Thorpe did not cry out, nor confide in a friend, nor do anything
even so mild as pacing the floor. The only outward and visible sign
a close observer might have noted was a certain dumb pain lurking in
the depths of his eyes like those of a wounded spaniel. He was hurt,
but did not understand. He suffered in silence, but without anger.
This is at once the noblest and the most pathetic of human suffering.

At first the spring of his life seemed broken. He did not care for
money; and at present disappointment had numbed his interest in the
game. It seemed hardly worth the candle.

Then in a few days, after his thoughts had ceased to dwell constantly
on the one subject, he began to look about him mentally. Beneath his
other interests he still felt constantly a dull ache, something
unpleasant, uncomfortable. Strangely enough it was almost identical
in quality with the uneasiness that always underlay his surface-
thoughts when he was worried about some detail of his business.
Unconsciously,--again as in his business,--the combative instinct
aroused. In lack of other object on which to expend itself, Thorpe's
fighting spirit turned with energy to the subject of the lawsuit.

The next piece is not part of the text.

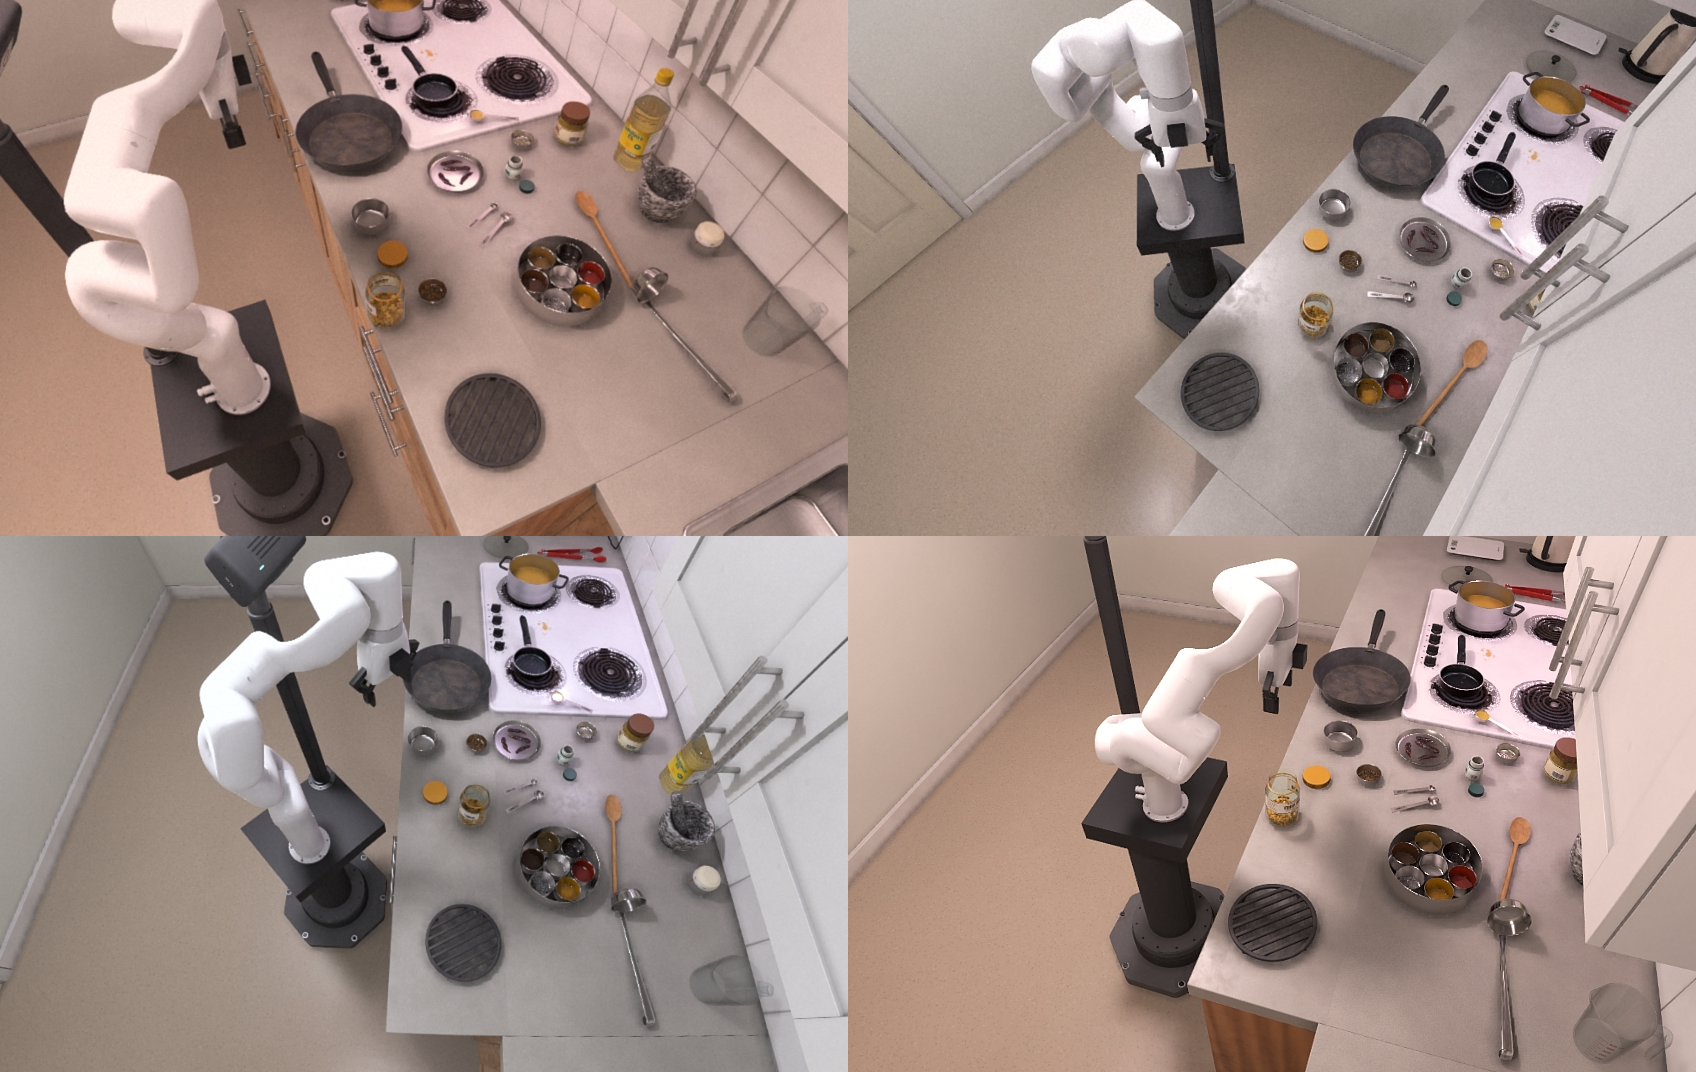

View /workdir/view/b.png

Under the unwonted stress of the psychological condition just
described, he thought at white heat. His ideas were clear, and
followed each other quickly, almost feverishly.

After his sister left the Renwicks, Thorpe himself went to Detroit,
where he interviewed at once Northrop, the brilliant young lawyer
whom the firm had engaged to defend its case.

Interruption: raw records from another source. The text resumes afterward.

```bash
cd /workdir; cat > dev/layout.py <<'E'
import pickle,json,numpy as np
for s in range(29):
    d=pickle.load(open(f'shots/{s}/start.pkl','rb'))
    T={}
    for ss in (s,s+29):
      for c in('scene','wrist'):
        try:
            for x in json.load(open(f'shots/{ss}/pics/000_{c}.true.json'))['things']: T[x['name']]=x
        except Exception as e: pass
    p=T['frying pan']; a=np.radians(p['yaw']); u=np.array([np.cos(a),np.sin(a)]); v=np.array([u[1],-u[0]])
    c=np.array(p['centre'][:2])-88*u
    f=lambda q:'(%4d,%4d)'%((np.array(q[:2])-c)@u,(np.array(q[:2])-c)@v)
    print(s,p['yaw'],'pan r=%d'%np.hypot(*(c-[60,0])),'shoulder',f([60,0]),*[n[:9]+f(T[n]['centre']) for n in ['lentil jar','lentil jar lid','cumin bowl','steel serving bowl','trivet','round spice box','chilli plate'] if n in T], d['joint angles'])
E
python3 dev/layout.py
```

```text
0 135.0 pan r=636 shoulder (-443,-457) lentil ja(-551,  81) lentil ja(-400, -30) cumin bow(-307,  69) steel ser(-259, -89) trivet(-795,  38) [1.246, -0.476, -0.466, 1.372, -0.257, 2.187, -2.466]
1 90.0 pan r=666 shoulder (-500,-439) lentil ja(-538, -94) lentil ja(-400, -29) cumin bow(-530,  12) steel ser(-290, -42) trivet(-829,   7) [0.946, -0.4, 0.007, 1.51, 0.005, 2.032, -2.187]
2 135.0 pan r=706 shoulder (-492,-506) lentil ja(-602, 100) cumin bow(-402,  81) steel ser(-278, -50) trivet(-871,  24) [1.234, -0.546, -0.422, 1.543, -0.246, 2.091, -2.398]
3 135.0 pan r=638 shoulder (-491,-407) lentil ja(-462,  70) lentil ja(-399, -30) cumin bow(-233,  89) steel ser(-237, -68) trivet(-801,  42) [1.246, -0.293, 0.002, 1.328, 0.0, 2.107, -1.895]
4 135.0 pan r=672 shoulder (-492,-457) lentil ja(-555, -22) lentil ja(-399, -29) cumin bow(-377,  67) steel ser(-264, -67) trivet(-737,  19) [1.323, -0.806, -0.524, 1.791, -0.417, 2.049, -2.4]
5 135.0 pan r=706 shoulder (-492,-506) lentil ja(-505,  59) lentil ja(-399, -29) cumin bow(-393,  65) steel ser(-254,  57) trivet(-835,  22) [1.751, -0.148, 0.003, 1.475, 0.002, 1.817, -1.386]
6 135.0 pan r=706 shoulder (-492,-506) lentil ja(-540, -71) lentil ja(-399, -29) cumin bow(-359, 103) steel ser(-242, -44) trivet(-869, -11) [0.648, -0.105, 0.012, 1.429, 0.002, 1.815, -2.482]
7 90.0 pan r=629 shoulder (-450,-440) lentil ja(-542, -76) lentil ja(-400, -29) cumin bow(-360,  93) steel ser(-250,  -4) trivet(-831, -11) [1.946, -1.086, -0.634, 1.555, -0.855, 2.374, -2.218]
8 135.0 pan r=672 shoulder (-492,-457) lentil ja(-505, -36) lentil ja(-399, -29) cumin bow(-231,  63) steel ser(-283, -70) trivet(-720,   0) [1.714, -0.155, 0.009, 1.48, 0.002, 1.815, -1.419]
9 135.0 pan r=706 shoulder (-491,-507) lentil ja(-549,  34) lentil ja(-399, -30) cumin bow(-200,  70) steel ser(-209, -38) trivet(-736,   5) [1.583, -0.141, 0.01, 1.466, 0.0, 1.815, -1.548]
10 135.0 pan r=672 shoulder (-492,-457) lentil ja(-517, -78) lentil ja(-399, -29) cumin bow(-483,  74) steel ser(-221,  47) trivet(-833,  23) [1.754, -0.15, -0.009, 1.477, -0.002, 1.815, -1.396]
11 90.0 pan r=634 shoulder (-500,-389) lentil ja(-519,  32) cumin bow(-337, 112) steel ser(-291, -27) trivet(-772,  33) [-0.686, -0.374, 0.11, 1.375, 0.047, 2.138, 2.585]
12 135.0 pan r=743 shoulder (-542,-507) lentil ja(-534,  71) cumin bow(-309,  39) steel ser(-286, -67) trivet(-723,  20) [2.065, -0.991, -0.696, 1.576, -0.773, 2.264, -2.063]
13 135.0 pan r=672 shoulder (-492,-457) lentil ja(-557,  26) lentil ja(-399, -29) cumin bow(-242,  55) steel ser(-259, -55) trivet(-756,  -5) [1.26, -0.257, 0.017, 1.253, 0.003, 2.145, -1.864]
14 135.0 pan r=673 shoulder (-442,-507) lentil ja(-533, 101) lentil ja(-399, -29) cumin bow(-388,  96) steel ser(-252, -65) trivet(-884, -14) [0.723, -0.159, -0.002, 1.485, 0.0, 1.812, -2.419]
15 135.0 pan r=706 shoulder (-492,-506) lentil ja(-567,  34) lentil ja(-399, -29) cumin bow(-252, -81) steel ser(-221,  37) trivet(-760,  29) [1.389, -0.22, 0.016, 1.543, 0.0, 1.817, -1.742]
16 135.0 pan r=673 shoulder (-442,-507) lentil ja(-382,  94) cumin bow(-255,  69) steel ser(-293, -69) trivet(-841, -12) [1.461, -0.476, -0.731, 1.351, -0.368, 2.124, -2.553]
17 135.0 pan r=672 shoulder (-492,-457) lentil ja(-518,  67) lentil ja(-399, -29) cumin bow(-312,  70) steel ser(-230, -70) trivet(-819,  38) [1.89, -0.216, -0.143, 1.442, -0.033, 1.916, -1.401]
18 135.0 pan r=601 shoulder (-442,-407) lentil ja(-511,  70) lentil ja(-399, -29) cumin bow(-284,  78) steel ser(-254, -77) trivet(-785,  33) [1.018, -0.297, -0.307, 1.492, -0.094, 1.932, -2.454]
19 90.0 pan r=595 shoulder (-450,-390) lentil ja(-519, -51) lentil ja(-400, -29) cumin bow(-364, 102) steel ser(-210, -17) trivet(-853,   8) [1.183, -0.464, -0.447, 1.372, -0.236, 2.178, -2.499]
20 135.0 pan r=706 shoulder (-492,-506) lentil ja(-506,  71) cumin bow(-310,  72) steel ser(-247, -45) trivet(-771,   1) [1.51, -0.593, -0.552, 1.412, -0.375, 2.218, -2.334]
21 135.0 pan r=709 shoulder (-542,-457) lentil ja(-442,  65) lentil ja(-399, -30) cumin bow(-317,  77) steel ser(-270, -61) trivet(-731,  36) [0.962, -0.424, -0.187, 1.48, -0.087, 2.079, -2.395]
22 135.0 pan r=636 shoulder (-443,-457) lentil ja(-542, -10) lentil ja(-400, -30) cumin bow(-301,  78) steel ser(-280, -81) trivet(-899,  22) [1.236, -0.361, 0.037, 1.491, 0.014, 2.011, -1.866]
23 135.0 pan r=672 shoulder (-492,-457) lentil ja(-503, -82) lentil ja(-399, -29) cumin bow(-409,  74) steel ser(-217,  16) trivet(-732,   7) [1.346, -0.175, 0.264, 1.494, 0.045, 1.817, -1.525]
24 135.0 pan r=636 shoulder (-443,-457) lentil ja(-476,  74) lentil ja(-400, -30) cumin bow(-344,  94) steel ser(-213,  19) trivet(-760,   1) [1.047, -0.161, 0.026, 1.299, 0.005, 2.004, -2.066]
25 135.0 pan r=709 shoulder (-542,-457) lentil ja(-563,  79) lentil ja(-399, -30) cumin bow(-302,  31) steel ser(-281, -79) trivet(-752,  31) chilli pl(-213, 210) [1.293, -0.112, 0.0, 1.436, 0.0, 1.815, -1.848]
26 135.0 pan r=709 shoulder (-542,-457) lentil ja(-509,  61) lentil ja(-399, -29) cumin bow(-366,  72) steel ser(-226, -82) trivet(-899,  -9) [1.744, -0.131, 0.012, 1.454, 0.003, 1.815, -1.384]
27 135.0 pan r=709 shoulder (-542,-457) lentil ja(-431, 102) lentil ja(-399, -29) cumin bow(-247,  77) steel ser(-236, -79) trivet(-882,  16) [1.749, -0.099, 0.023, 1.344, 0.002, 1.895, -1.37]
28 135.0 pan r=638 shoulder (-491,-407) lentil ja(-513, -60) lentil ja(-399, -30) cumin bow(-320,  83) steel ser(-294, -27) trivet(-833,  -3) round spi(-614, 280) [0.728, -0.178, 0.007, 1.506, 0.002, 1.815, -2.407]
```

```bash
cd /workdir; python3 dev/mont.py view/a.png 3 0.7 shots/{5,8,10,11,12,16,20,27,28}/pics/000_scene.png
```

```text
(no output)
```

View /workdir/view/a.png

"I'm afraid we have no show," he replied to Thorpe's question.
"You see, you fellows were on the wrong side of the fence in trying
to enforce the law yourselves. Of course you may well say that
justice was all on your side. That does not count. The only
recourse recognized for injustice lies in the law courts. I'm
afraid you are due to lose your case."

"Well," said Thorpe, "they can't prove much damage."

"I don't expect that they will be able to procure a very heavy
judgment," replied Northrop. "The facts I shall be able to adduce
will cut down damages. But the costs will be very heavy."

"Yes," agreed Thorpe.

"And," then pursued Northrop with a dry smile, "they practically own
Sherman. You may be in for contempt of court at their instigation.
As I understand it, they are trying rather to injure you than to
get anything out of it themselves."

"That's it," nodded Thorpe.

"In other words, it's a case for compromise."

"Just what I wanted to get at," said Thorpe with satisfaction.
"Now answer me a question. Suppose a man injures Government or
State land by trespass. The land is afterwards bought by another
party. Has the latter any claim for damage against the trespasser?
Understand me, the purchaser bought AFTER the trespass was committed."

"Certainly," answered Northrop without hesitation.

"Provided suit is brought within six years of the time the trespass
was committed."

"Good! Now see here. These M. & D. people stole about a section of
Government pine up on that river, and I don't believe they've ever
bought in the land it stood on. In fact I don't believe they
suspect that anyone knows they've been stealing. How would it do,
if I were to buy that section at the Land Office, and threaten to
sue them for the value of the pine that originally stood on it?"